España

Quim Torra no confina en sus casas a los ilerdenses y mantiene el caos

Quim Torra no confina en sus casas a los ilerdenses y mantiene el caos

La vicepresidenta primera del Gobierno habló con Aragonès para sortear a la juez

La incertidumbre parece ser ya una divisa del día a día de la Generalitat de Cataluña que preside Quim Torra. Al cierre de esta edición, se desconocía el contenido exacto de la resolución firmada por Alba Vergés, consejera de Salud, y Miquel Buch, consejero de Interior, por la que el gobierno catalán establece medidas excepcionales en la comarca de Lérida afectada por un brote del Covid-19. La resolución, que Meritxell Budó confirmó al mediodía se había firmado, se envió al juzgado contencioso-administrativo correspondiente para su validación, tal y como requiere este tipo de decisiones que restringe derechos fundamentales. Aunque su contenido no se conocía y estaba pendiente el visto bueno judicial, Budó informó de que las medidas entraban en vigor a las cero horas del 15 de julio, es decir, esta pasada medianoche.

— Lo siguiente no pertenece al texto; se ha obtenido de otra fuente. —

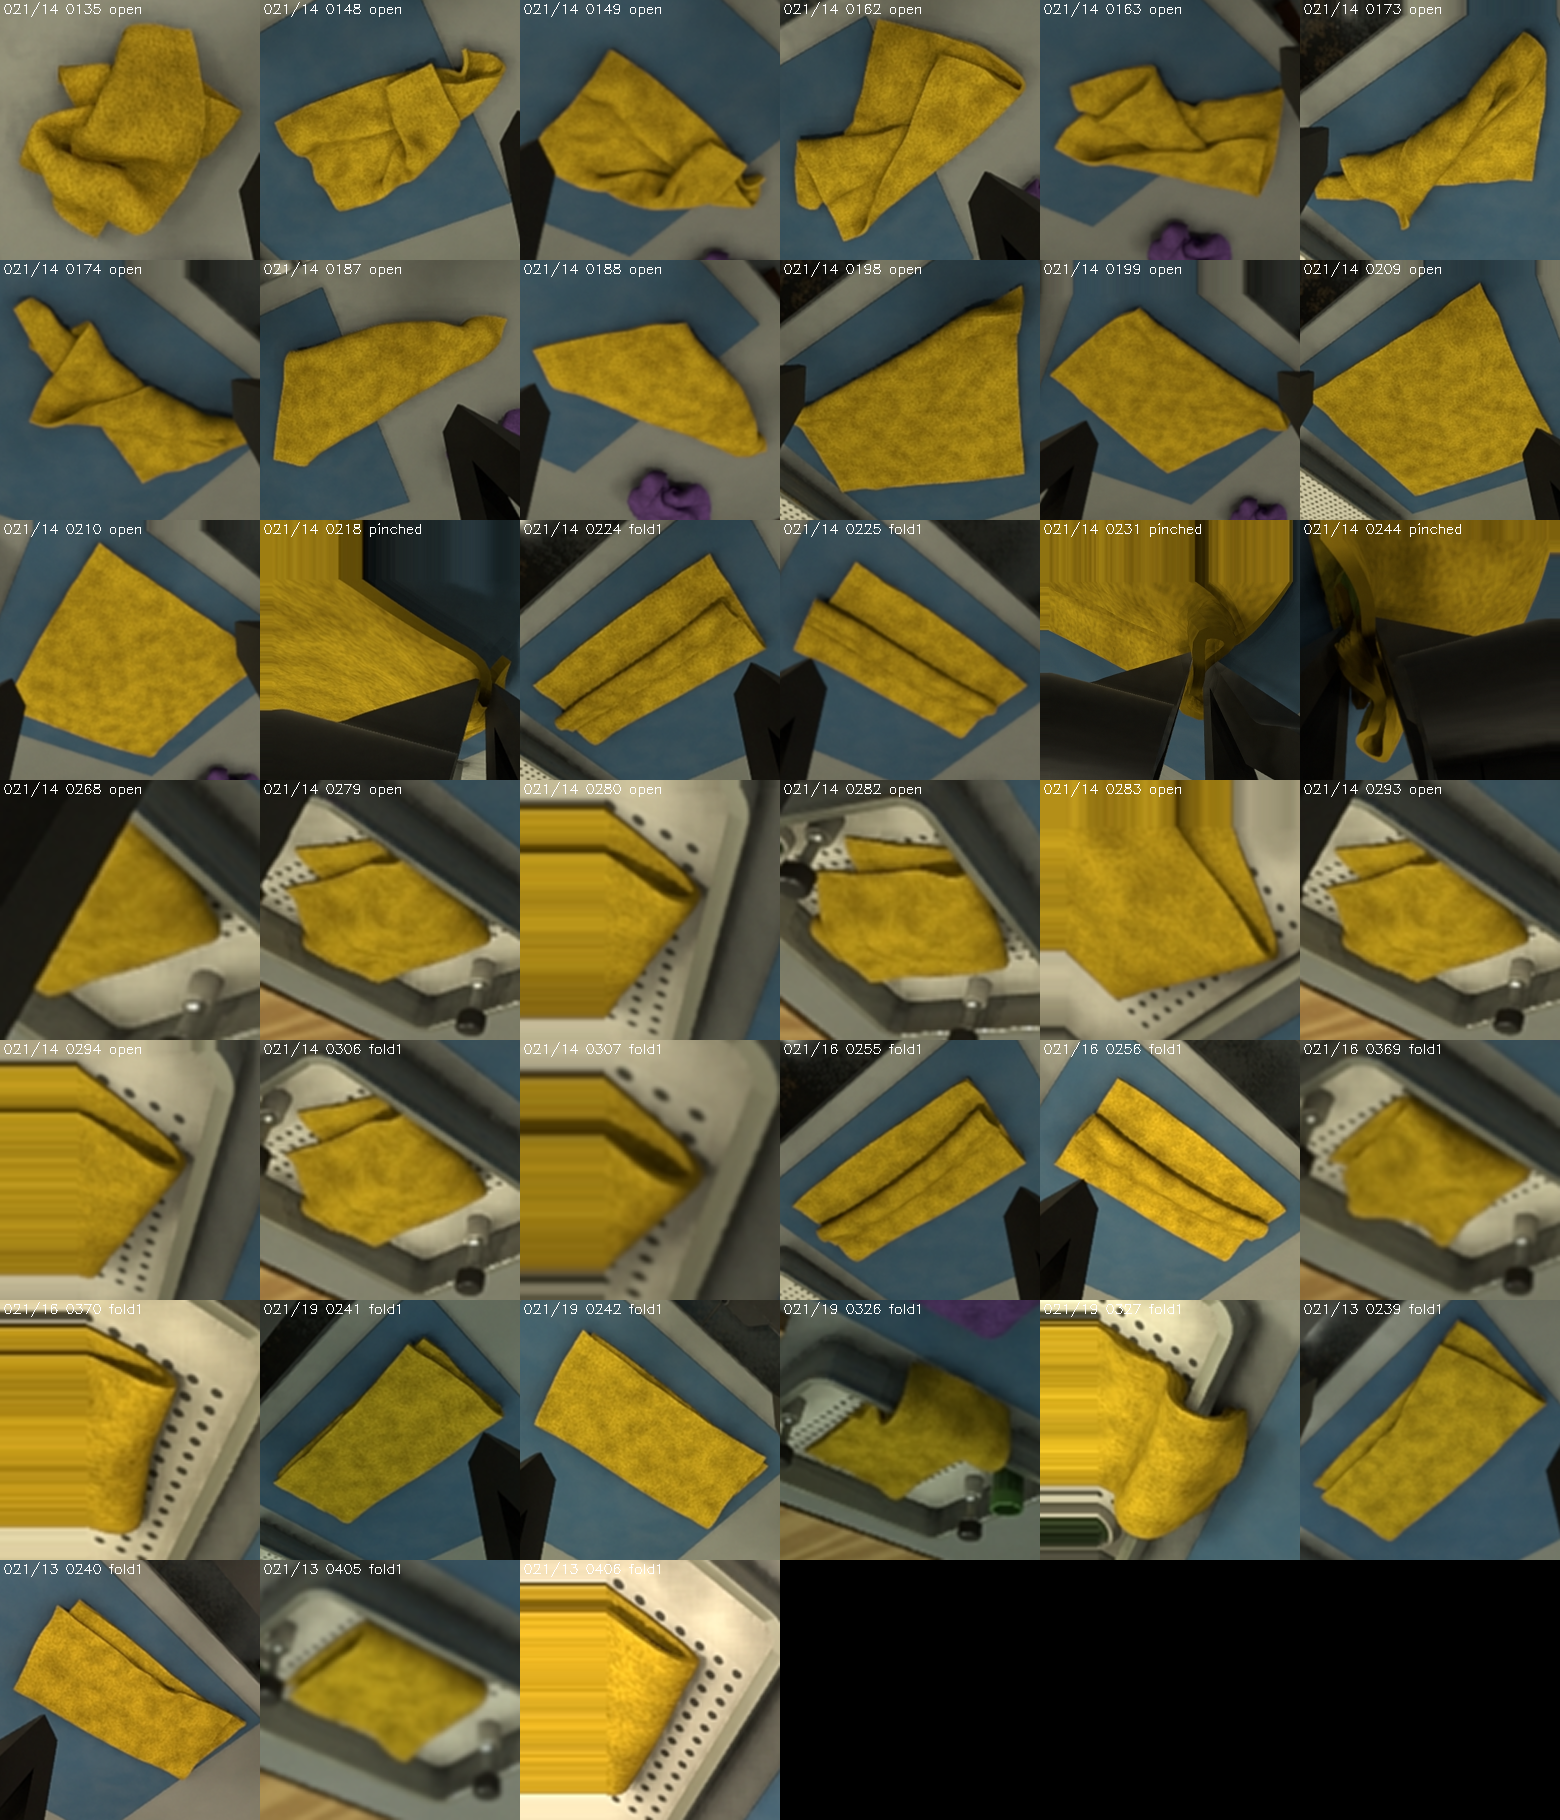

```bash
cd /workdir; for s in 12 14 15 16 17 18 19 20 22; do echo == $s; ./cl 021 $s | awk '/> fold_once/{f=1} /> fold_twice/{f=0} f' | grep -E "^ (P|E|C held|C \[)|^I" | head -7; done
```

«La resolución se mantiene en la línea de la resolución que ya habíamos aprobado y con un plazo de 15 días, prorrogable», indicó la portavoz del gobierno catalán, en la rueda de prensa posterior a la reunión semanal de la Generalitat. Sin embargo, siempre según sus palabras, en esta nueva resolución no se obliga al confinamiento domiciliario de los ciudadanos que viven en la comarca del Segriá (Lérida), que sí se solicitaba en la resolución desestimada por una juez, dando por válida la opinión de la Fiscalía, la noche del domingo al lunes. «No se ha decretado un confinamiento domiciliario, pero sí se ha dicho que solo se ha de salir de casa para lo que sea esencial. Es muy importante la concienciación ciudadana. No es estrictamente un confinamiento domiciliario, la gente podrá salir a pasear con su núcleo familiar», aseguró Budó, ayer.

Cierran los restaurantes

De esta manera, la Generalitat limita las entradas y las salidas de los municipios afectados por el brote del Covid-19 en la comarca ilerdense, excepto para los desplazamientos laborales y esenciales, para pruebas médicas y la movilidad por las autopistas y autovías. Además, entre las medidas aprobadas, siempre según las palabras de Budó, los ciudadanos pueden salir de sus domicilios para trabajar, acudir al médico, para cuidar a personas vulnerables, para realizar operaciones bancarias, para comprar en los comercios -que seguirán todos abiertos- y, entre otras excepciones, para hacer deporte.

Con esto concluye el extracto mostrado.